The Things That Drag Me Along was not the first time that Bedia asked viewers to follow his religious content from ink to sculpture via chains. In America The Bride of the Sun, an installation created at Antwerp, Belgium, in 1992, the artist connected, via a branch of forest wood, a houselike block of wood in the middle of the floor to the thigh of a shamanlike spirit outlined in black on a white museum wall. The latter stretched to the comer of the wall, turned right, put up his dukes in a challenging way. This spirit fought for a renascent Native America, and Bedia appropriately showed him releasing a fusillade of jet-black spheres.
In such works, Bedia is living the ideals that a young California sculptor, Kevin McCauley, shared with me recently in a personal communication: “to be working not as an individual isolated in his studio, but as a learner and teacher, a researcher calling meaning out into the world.” Postmodernism generates nihilism, capitalism generates greed, Palo, at its best, generates meaning and demands generosity. Ama uke? Which do you prefer?

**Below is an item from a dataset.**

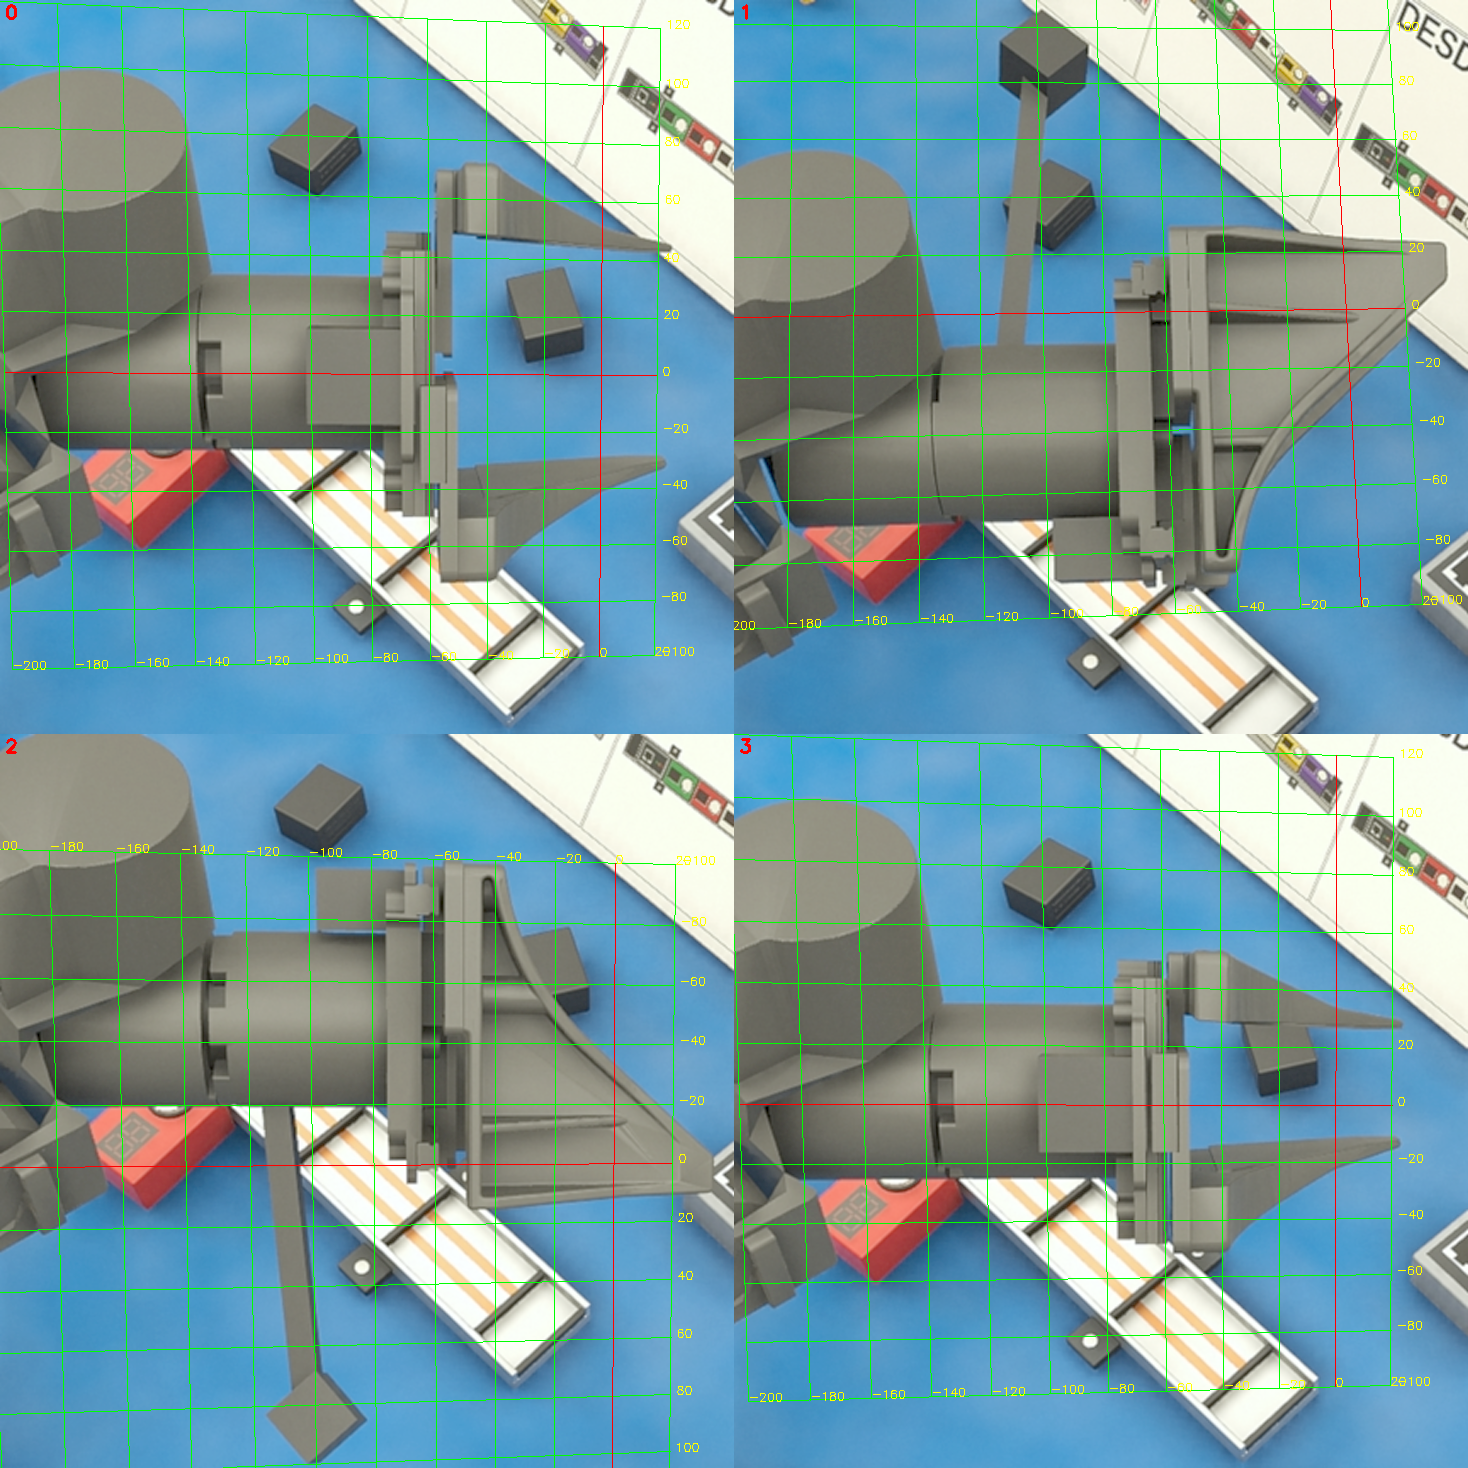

Bedia’s choice one might christen primalist. The primalist blends contemporary art with sacred impulses from beyond the West but this time around as service, not appropriation. Unlike the appropriative methods of Picasso or of Max Ernst, the primalist process involves direct sacrifice, a giving back, rigorous tests of body and mind, and the nurturing of trust and friendship with native artists and philosophers. Bedia does not wander the Trocadero, raiding images and stealing forms. He flies to the Rosebud Reservation and undergoes, by Lakota invitation, shamanic training. All this in exchange for primal insights of form and meaning. Even Lam, when he referred to the Yoruba religion in Cuba or to the Abakuá, did so glancingly, as the doyen of Afro-Cuban studies, Don Fernando Ortiz, long ago pointed out.
In its expansiveness and depth, Bedia’s primalism lets us measure just how far we’ve traveled—how far we’ve been pulled forward—from the devouring primitivism of the past.
NOTES
1. The residency was at the State University of New York at Old Westbury and the show, curated by Luis Camnitzer, included Bedia, Ricardo Rodriguez Brey and Flavio Gaxciandia. See Lucy Lippard, “Made in the U.S A: Art from Cuba,” Art in America, April 1986, pp. 27-35.
2. Luis Camnitzer, New Art of Cuba, Austin, University of Texas Press, 1994.
3. Mambo, the mid-20th-century dance music, took its name from these socially allusive texts, as if to spread a moral medicine beyond the Caribbean, but the origin of the ritual songs of Palo lies in African art history. On the coast of North Kongo, when a woman wants publicly to complain about an erring husband she can have an artist carve a kind of sculptured symbolic song on the lid of a wooden vessel. Serving his food under this container she uses the picturing of her problem to embarrass him and demand her rights publicly. The problem to be pictured in such carvings is called a mambu. In repicturing a mambu, creolized to mambo, Bedia thus restores a lost visual component to an Afro-Atlantic tradition.
4. Lippard, p. 32.
5. See Lucy Lippard, “Jimmie Durham: Postmodernist ‘Savage,’” Art in America, February 1993, pp. 62-69.